If you ask philosophers about it the person-essentialists would enumerate you different cognitive proprieties like self-motivated activity, the capacity to communicate, presence of self-concepts, the capacity to feel pain, the capacity for self-consciousness, etc. as if those are decisively important features of person. The naturalists would argue for genetic equipment for moral agency as if it is sufficient for one to be a right holder. That genetic basis does not have to be exclusively human, as long as it enables an entity to satisfy the criteria of personhood. Apparently, former system ascribes moral relevance to the species-specific behaviour (first grade manifestation) while the latter recognizes moral relevance to the biological matter which is expected to be able to imitate typically human behavioural patterns (second grade manifestation).
The key criterion for the philosophers to resolve the conflict “between fact and value” is human-recognised manifestation of the fact, not the fact in itself. This is more than obvious on the example of the debate on legal status of animals. Peter Singer as one of the most prominent advocate for animals’ liberation insists on legal recognition of animals which had demonstrated human-specific behavior, or more precisely human-detectable behavior like ability to calculate or to recognize meaning of human words.
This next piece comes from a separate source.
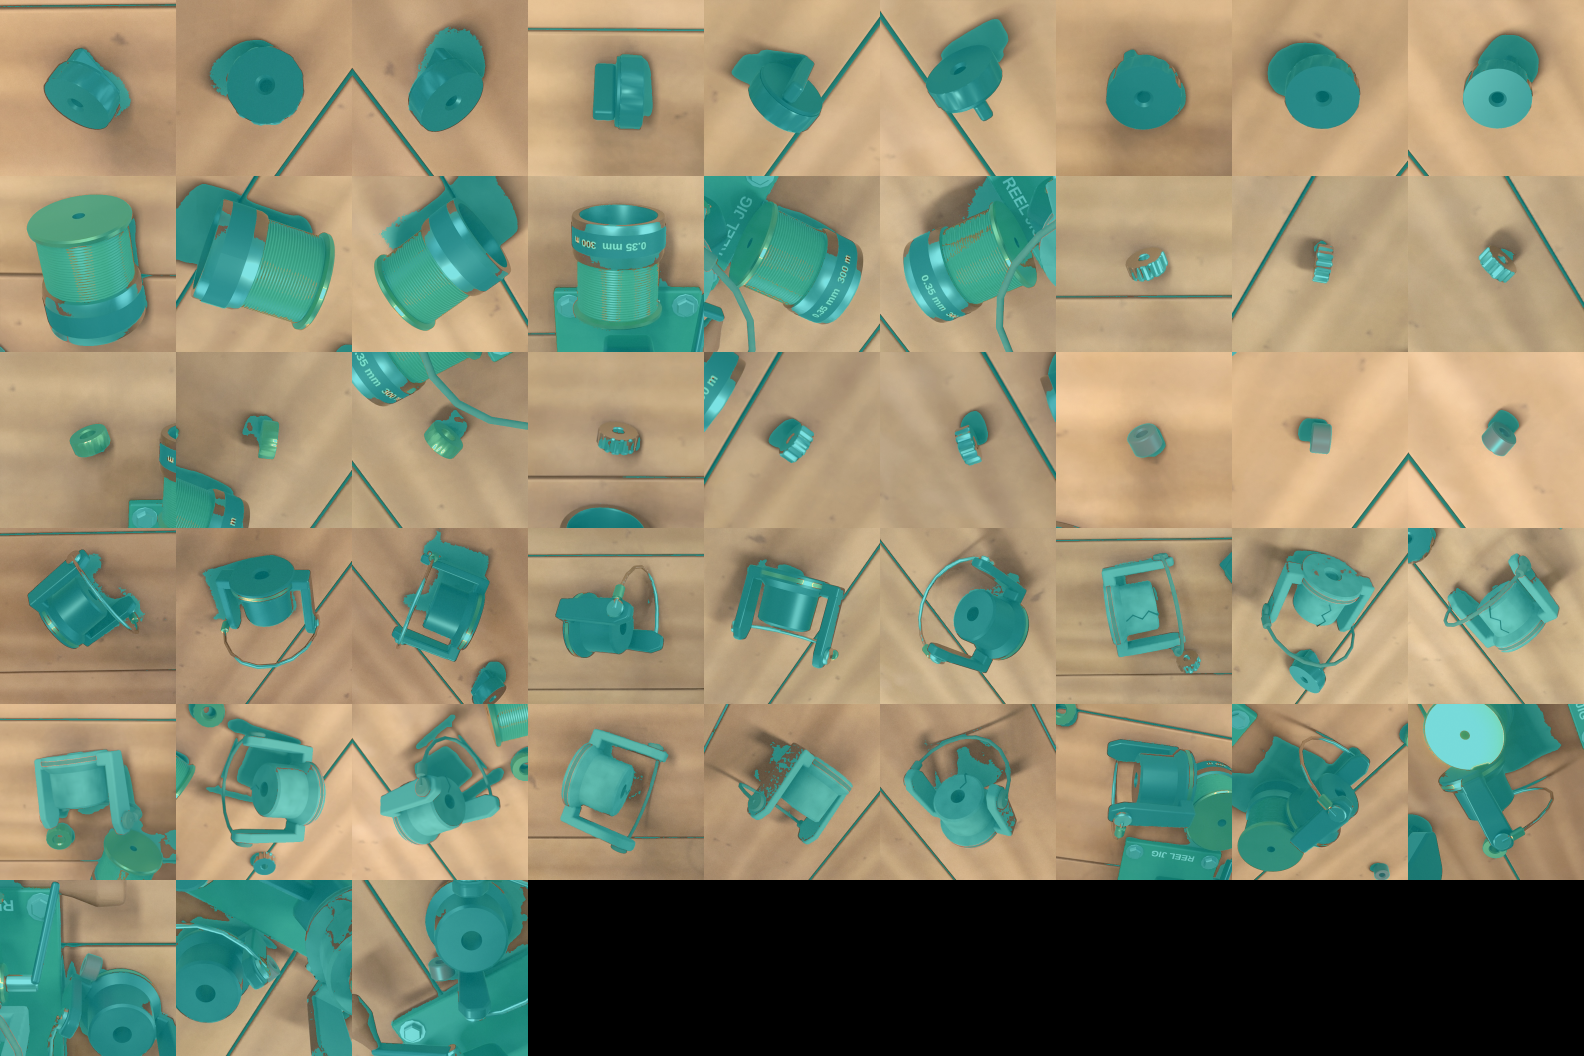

Other scholars empathetically insisting on legal recognition of animals that are able to suffer like humans. Also, very successful NGO “Nonhuman Rights Project” advocates for the change the common law status of appropriate animals from mere “things,” which lack the capacity to possess any legal right, to “legal persons,” who possess such fundamental rights as bodily liberty and bodily integrity. And when I ask them what are appropriate animals the answer was that those are animals able to demonstrate human-specific characteristics like great apes, elephants, dolphins, and whales (personal communication). So if the Electron cannot manifest human-assimilated behavioral patterns, it is only an electron not the person.
If you ask lawyers about it, they would turn you back typical legal question “Who’s asking?” (any similarity with Pilates reasoning is intended). The key criterion for the lawyers to resolve any kind of conflict is ability of the party concerned to impose obligations upon (us) them. Without of appropriate conflict potential no(thing)one cannot be recognized as formal holder of the rights. No claim – no rights. So, if the Electron cannot demand its status like blacks, women and indigenous did, than it will remain mere thing not the person.
Both answers are suffering from the innate inability to recognize anything else but own image in the mirror. Personhood is nothing more than chauvinistic human invention. It is a mere “selfie of the privileged ones that have succeeded in institutionalizing their accumulated power.” Otherwise, we would not have confusion if all life is alive or at least the answer to that dilemma wouldn’t be relevant. There would be nothing to prevent us from granting legal protection to life from the moment of its onset since the conceptus does not upgrade own matter through the developmental path she/he only magnifies it. Insist on personhood for the purpose of the right to life protection is to insist on size not on matter.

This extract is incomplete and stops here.